Two stories stuck in my mind. In the first, the student expressed the opinion that they had benefitted greatly from an early-stage inquiry-based course (where much of the course was them undertaking and solving an authentic problem with the assistance of the instructor), and what they learned there they remembered well. The problem was that this course was a prerequisite for additional courses, and content that was required by the second course had been removed from the first to create the room to make the course inquiry-based. The student had to make this content up themselves from studying from books.

The second was more concerning still. A department had converted many of its courses to an active format. A number of things were described to have gone wrong in different cases. In some areas of the curriculum good books were inadequate/non-existent, and with an absence of good notes (which the student attributed to a lack of lectures, I don't see that this needs to be the case, good notes could have been provided in other ways) it was very hard to meaningfully learn. In other areas, assessment was lacking(!) or completely mis-matched (usually much too involved, and classes were going over simpler content). An argument that was made is that students by the time they are majoring in a field have constructed their own 'active learning' support group already for asking questions, doing homeworks, etc., and that in those circumstances using class time to communicate the professor's structured take on the field is the most important goal.
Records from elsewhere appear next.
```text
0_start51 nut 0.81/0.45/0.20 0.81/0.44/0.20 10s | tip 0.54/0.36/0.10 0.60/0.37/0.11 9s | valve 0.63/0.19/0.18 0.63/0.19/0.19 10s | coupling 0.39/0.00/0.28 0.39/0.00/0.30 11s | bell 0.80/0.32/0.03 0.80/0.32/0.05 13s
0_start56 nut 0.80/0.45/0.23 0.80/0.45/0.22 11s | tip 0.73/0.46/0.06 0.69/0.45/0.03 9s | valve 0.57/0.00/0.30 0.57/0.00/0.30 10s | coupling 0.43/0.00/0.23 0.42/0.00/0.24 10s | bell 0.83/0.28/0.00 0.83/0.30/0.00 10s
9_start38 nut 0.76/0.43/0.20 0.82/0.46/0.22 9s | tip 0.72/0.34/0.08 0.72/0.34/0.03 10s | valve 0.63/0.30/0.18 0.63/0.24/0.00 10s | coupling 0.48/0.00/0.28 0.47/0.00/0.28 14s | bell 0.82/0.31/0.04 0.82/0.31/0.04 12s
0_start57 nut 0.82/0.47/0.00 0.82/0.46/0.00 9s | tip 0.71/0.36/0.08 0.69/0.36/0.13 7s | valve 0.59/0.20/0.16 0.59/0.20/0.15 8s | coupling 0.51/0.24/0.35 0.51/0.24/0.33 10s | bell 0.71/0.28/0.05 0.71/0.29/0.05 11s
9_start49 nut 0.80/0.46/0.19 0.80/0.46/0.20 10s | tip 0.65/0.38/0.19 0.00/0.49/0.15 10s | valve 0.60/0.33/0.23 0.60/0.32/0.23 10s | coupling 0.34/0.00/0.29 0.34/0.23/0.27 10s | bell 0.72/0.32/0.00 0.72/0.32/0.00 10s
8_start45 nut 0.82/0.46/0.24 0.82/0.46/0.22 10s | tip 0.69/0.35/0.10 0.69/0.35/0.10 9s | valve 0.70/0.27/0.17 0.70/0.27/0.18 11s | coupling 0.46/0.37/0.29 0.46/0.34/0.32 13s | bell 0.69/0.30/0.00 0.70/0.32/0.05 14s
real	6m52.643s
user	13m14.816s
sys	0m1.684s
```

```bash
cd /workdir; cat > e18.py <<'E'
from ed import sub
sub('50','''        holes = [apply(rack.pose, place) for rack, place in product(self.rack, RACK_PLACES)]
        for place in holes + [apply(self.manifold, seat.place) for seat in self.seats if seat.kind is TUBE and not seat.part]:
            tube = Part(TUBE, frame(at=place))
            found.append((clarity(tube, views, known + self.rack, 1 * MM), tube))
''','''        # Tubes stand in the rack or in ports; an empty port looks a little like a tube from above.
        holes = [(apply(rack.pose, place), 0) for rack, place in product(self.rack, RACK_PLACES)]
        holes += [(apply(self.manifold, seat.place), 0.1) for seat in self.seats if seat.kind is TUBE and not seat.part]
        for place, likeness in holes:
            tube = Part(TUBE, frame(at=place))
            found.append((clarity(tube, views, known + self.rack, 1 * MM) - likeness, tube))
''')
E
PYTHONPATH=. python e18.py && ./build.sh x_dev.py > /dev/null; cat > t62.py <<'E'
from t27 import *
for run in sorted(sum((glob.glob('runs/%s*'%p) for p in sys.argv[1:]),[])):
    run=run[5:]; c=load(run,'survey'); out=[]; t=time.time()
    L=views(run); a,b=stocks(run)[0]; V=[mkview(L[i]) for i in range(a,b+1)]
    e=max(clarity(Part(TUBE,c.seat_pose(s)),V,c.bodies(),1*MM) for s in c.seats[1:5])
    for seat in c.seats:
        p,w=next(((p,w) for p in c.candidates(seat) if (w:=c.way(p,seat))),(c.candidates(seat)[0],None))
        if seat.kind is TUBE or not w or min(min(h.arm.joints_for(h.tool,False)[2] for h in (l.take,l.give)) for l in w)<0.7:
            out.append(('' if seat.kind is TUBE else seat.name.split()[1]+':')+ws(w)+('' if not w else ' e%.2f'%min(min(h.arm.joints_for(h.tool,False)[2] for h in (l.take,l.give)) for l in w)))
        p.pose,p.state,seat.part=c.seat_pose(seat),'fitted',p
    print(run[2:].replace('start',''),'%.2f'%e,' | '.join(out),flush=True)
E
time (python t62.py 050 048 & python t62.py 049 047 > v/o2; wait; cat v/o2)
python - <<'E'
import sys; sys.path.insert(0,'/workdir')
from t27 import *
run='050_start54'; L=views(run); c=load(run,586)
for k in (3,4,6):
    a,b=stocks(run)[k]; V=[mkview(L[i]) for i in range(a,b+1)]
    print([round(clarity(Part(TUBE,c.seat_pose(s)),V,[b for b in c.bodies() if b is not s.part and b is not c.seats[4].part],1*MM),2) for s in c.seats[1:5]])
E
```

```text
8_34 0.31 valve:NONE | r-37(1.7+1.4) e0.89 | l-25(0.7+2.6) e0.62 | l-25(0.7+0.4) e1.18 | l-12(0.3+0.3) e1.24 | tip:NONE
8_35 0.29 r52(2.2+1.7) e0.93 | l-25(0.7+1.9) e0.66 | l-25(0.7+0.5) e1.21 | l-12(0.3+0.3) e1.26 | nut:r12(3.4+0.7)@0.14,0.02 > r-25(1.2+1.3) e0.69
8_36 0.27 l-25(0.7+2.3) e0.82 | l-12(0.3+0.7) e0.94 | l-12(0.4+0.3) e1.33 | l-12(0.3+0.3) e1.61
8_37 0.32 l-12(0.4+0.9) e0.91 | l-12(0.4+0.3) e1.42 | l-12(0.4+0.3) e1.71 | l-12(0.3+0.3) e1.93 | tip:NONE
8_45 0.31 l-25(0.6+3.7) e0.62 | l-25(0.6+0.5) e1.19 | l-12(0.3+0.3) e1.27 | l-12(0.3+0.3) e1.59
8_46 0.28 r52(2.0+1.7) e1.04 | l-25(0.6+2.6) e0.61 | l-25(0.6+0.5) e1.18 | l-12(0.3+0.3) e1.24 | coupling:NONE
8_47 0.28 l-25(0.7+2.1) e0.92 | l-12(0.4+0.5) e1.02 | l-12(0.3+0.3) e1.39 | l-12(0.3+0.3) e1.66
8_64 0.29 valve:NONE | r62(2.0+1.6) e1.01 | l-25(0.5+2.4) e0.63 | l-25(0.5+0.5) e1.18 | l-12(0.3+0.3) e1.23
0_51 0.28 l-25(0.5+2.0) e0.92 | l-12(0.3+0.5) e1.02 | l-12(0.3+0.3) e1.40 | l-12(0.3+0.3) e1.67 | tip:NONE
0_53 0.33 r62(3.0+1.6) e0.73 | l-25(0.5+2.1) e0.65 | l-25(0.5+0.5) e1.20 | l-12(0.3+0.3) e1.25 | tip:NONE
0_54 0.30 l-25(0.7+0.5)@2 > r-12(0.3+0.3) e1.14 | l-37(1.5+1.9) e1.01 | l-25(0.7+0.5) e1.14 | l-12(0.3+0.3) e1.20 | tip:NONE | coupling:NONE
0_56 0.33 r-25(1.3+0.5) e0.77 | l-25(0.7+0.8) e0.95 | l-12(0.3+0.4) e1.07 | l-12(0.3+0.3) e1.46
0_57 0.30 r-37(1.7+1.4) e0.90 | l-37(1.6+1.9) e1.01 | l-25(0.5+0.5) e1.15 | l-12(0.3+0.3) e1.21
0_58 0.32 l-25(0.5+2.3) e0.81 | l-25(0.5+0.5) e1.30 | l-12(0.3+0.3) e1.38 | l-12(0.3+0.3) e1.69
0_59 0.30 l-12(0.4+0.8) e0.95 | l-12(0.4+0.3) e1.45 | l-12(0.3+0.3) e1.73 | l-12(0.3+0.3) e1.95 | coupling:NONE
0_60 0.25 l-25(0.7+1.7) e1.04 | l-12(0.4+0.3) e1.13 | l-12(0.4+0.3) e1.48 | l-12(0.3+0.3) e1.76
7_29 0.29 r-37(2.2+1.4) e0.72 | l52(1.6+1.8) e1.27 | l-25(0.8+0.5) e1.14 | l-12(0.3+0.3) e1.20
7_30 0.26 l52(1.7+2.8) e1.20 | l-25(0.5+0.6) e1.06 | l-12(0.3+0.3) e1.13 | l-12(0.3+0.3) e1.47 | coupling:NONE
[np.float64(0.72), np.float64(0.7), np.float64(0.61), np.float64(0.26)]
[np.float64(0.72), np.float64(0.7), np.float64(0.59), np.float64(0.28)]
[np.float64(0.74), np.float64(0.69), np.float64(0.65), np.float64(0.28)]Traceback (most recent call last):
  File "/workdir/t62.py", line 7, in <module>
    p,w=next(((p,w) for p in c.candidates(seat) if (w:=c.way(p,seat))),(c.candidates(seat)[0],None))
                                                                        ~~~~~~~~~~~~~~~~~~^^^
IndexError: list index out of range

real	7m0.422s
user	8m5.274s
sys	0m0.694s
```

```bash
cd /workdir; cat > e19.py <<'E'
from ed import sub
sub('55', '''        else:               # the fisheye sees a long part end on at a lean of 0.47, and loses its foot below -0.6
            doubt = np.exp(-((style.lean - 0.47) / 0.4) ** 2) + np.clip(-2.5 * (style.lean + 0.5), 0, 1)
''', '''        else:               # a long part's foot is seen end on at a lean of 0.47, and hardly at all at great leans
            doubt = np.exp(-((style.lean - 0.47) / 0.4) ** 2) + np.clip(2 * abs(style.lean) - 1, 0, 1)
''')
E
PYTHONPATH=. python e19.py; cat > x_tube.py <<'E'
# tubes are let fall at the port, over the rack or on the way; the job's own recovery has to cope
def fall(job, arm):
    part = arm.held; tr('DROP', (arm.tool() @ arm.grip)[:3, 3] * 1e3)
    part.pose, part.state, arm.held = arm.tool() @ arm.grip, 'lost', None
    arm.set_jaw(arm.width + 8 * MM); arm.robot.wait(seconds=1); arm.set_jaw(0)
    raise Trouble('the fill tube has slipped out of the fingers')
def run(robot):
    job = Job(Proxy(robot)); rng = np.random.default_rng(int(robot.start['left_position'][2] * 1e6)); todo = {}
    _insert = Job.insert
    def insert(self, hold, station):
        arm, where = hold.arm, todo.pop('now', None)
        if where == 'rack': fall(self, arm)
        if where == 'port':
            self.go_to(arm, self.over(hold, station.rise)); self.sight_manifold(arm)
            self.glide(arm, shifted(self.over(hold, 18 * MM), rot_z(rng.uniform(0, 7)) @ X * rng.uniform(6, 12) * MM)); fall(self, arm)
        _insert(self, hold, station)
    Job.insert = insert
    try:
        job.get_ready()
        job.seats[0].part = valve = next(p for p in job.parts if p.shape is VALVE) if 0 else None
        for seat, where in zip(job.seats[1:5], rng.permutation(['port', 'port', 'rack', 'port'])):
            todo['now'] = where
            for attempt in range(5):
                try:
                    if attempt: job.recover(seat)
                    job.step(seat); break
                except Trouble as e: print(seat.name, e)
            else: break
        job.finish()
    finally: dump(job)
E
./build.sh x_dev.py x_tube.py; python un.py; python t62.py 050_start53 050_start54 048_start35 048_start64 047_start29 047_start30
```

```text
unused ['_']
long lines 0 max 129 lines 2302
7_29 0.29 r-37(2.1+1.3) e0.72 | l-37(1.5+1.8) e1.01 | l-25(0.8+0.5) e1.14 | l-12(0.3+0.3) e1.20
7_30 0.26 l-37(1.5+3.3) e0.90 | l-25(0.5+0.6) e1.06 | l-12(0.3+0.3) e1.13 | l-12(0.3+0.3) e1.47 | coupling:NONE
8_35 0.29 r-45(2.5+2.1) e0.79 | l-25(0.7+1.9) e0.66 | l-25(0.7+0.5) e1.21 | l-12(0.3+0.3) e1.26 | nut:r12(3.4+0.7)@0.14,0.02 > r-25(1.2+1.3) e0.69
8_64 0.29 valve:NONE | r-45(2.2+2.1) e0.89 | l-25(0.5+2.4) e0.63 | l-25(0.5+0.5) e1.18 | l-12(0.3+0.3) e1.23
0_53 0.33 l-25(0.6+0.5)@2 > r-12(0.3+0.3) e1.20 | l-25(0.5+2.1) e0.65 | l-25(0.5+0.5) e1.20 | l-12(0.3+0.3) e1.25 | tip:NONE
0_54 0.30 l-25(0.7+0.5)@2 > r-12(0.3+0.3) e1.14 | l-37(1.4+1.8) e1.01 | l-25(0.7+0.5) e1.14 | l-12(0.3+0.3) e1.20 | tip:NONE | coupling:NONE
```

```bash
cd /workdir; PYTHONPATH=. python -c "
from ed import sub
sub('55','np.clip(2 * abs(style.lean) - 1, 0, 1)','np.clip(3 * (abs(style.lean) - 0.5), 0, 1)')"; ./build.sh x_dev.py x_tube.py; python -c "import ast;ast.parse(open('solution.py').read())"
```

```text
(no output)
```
I am reminded of the section in McKeachie's Teaching Tips where the reasons to lecture are discussed:

• presenting the most up to date view
• summarizing/synthesizing materials from scattered sources
• adapting material to student needs
• helping students read more effectively by creating a conceptual framework
• focusing on key principles/concepts/ideas
• modeling how to solve a problem like an expert
• communicating enthusiasm

At least for me, all this is food for thought....

Learning...

I'm in a class from the Center for Research on Learning and Teaching, a session on flipping the classroom. For the second session, they did a lovely job of identifying a couple of very short, snappy discussions of valuable elements of a flipped classroom: just in time teaching and peer instruction. They asked us to prepare to teach the rest of the class about a topic we had been assigned (in preparation for a jigsaw, I suppose) and pose some questions before class - putting us in the position of students in a flipped classroom.

From the instructor's perspective, I've been learning a lot over the last sessions, and in preparation for the next couple of sessions. On one hand, I've been learning a lot about just in time teaching from a practitioner's perspective - the importance of posing questions that are central to the learning goals (it's easy to ask the wrong question...), how the answers to the questions can dominate the shape of the classroom session, and how if the question is good it can help illuminate misconceptions or areas that aren't clear and help pave the way for learning that feels relevant (I hope, this is from my perspective and not from the student's perspective).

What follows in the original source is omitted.